60 seconds with the Co-Founder of Carbon Recovery GmbH

 “Making a virtue out of need” review and outlook: Alternative financing strategies for our green industrial start-up

In the lead up to the Recovered Carbon Black 2019 conference, we interviewed Claus Lamer, Co-founder of Carbon Recovery GmbH to explore the interesting topic of securing investment and finance, and the challenges and solutions when it comes to start-ups within the Recovered Carbon Black Sector.

Claus explains that the starting position for Recovered Carbon Black companies is likely to be the same for industrial start-ups worldwide: there is a good idea for a technically, economically and ecologically sustainable solution to a problem (often even a proof of concept), but limited equity among the founders. Venture Capital and Business Angels find your solution "interesting", but they invest (usually) only if:

  • the solution has already been implemented and patented
  • the technology works well and 
  • "customers are queuing in front of the door" (this also applies to many "funding agencies for EU subsidies").

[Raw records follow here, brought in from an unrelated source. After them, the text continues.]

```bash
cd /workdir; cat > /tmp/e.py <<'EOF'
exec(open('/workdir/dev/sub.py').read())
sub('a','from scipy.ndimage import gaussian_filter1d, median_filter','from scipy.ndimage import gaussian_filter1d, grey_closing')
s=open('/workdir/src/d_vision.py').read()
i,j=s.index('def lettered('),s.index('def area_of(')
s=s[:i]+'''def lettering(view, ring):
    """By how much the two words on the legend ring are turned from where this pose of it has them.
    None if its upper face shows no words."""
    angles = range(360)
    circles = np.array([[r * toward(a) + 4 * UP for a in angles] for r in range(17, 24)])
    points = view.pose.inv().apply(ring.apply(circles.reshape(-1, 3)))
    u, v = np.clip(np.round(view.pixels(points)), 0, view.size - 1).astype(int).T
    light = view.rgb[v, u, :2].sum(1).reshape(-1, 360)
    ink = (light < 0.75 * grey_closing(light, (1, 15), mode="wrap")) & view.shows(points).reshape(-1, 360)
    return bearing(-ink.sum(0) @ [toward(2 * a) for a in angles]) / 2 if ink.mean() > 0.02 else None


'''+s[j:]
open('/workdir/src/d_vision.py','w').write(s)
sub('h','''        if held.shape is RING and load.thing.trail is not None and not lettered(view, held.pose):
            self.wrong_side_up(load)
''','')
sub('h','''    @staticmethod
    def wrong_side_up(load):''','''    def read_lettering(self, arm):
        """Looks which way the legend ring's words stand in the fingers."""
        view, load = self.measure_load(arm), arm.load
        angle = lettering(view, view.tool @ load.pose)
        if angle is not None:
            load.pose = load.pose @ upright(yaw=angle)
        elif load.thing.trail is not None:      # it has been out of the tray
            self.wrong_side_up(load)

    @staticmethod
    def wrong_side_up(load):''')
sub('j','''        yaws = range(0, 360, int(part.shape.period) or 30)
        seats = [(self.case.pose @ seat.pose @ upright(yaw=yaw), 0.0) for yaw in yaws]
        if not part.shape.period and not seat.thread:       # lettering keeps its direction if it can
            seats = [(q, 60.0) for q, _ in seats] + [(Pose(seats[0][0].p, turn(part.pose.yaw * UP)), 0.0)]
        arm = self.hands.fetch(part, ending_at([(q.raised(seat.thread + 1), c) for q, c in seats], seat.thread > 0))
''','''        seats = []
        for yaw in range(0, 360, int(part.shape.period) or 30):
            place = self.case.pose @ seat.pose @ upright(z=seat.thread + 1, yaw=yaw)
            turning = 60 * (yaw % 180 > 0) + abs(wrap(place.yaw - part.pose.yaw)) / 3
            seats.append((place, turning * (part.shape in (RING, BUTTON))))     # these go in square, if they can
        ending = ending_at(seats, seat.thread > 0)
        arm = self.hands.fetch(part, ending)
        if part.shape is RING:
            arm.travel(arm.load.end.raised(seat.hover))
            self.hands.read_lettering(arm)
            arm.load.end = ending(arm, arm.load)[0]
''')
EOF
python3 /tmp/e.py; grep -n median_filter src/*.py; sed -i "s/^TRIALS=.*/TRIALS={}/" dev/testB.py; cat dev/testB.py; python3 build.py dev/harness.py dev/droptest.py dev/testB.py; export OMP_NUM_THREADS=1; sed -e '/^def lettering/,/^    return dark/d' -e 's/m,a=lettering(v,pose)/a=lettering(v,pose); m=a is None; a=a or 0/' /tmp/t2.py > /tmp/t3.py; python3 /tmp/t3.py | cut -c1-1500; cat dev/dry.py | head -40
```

After all, the Venture Capital ultimately determines the corporate strategy, which is often enough to grow as fast as possible and exit as quickly as possible (with the highest possible profit).

The problem is simply that you must prove something (in order to get money and to start), that you can only prove with this money!

How do you break out of this vicious circle? And how can you still retain control (as the founder)?

Our key was/is:

  • to break out of this "big vicious circle" and create more “smaller circles” (which can be managed /resolved more easily and with less money)
  • else we quickly expanded our network with internationally renowned industry (ELT and pyrolysis) experts, and finally 
  • we acquired equity (against minor company shares) and loans (repayable after 5 years) by two renowned crowd-funding agencies (accompanied by good AdWords campaigns, pitching as often as possible, countless meetups and participation in Start-up competitions). 

Pleasant side effects:

  • that we were able to compensate our (partially existing) lack of know-how, through our highly experienced new and friendly shareholders, and
  • the pre-money valuation was rising from round to round 

But there are also downsides and pitfalls in alternative financing strategies: these are e.g. complex financing structures, high transaction costs and inflexibility in need for adjustment.